Future survey and genetic research efforts may better resolve patterns of genetic diversity in the Mojave Desert, and refine our assessment of evolutionary hotspots. Our initial work was opportunistic, relying mainly on previously conducted population genetic and phylogeographic studies. Increasing genetic sampling of additional species representing different ecotypes or species guilds, and gathering genomic data representative of both functional and selectively neutral diversity could provide greater resolution of population-level patterns across the landscape, and determine whether the hotspots identified here are indicative of a wider range of species, and how well these reflect patterns of adaptive genetic diversity.
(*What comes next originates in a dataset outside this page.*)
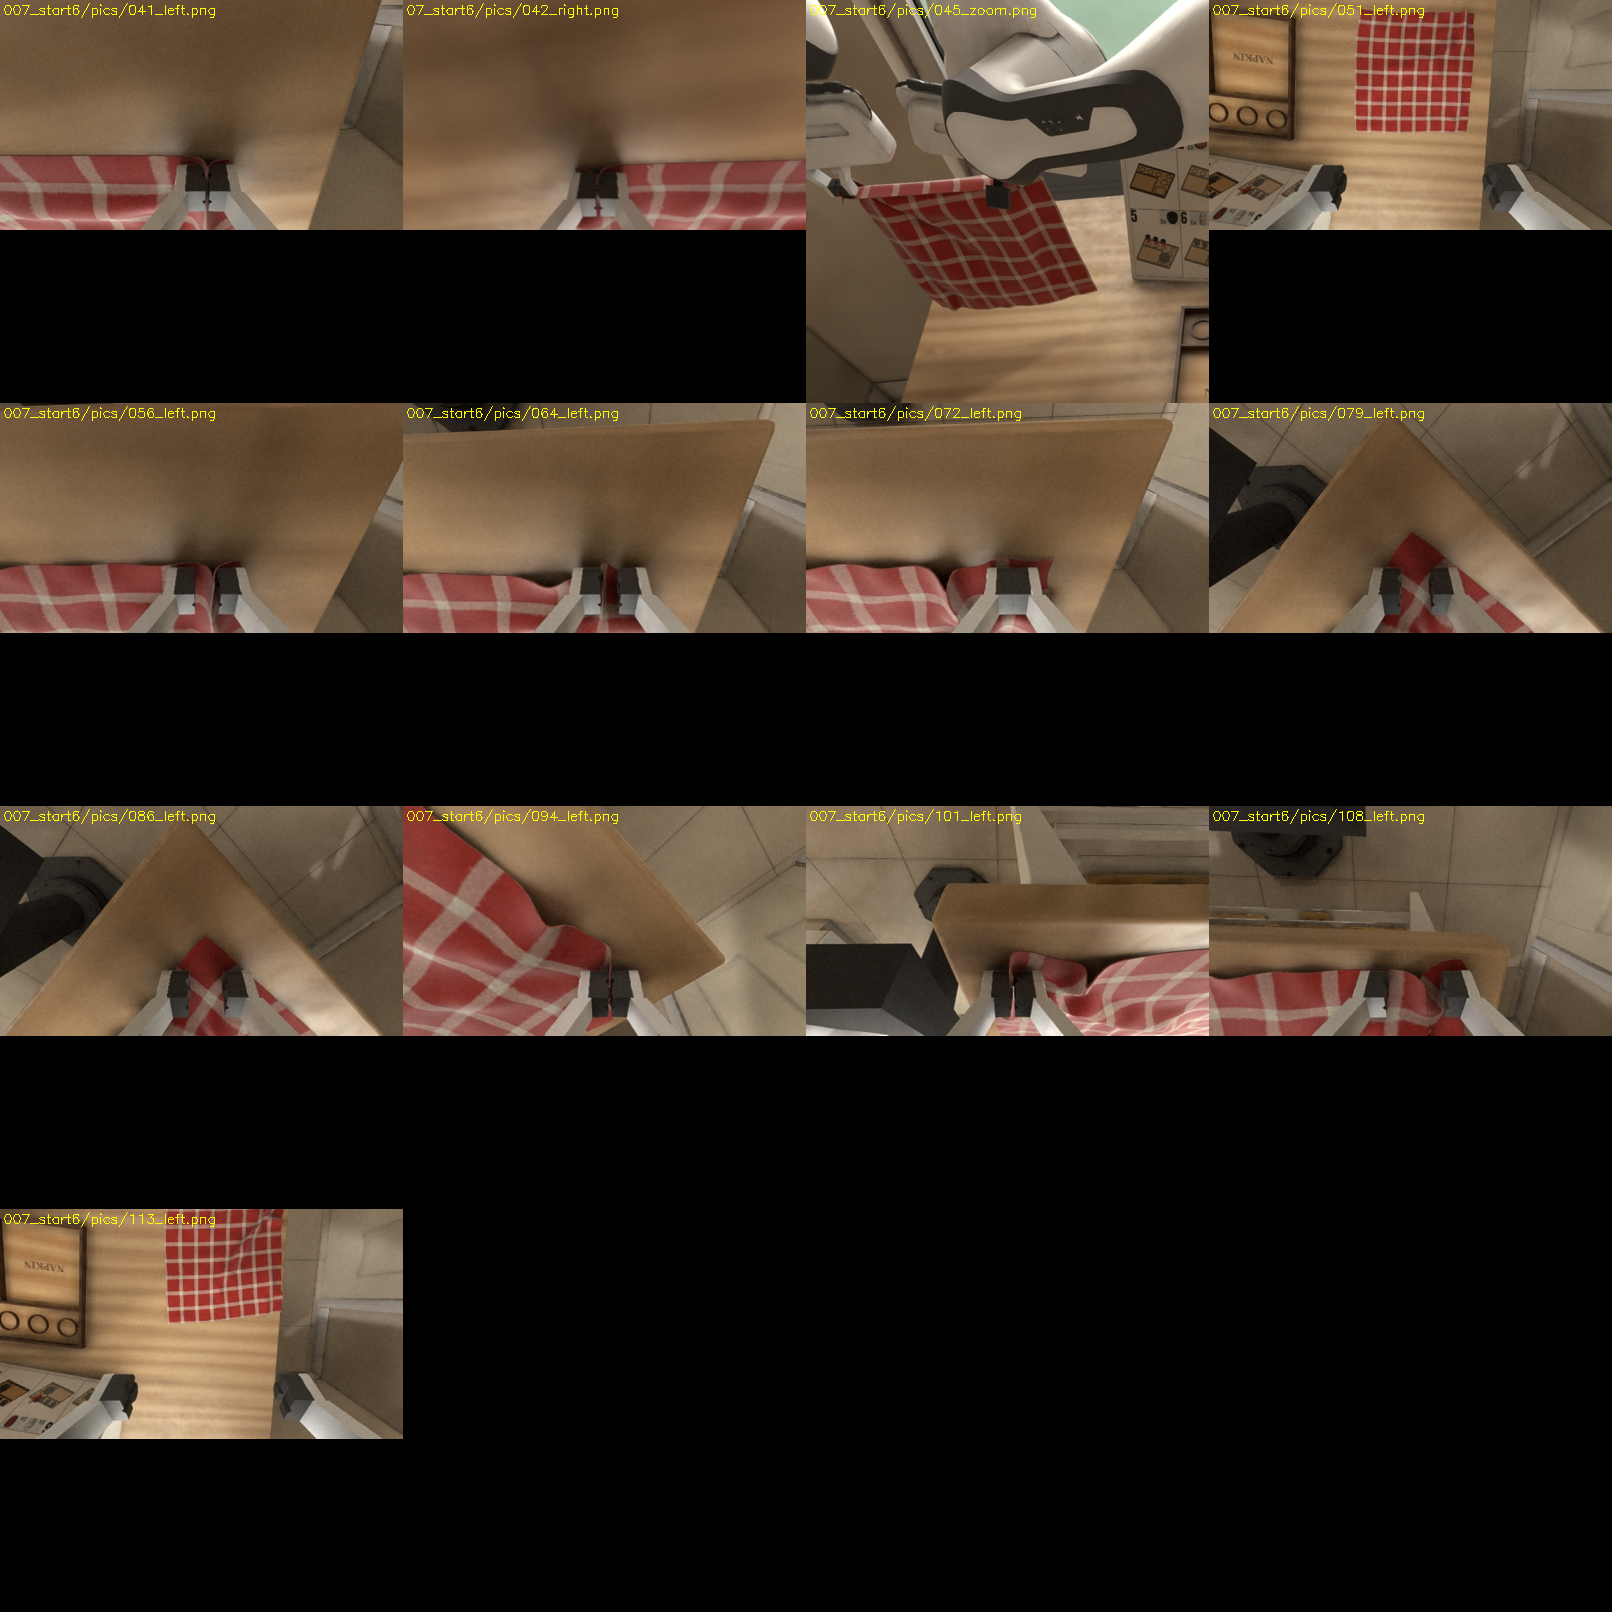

The lack of coverage in the northern Mojave represents a significant data gap. Because hotspots tend to occur at ecotones, the northern transition between the Mojave and Great Basin may also retain high genetic diversity. This region may be particularly important if climate change results in northward range shifts for some species [
126,
127]. Finally, focused surveys aimed at determining population status, fine-scale habitat suitability, and movement corridors within identified hotspot regions could further assess the potential site-specific impacts of USRED and other development to wildlife populations in these regions.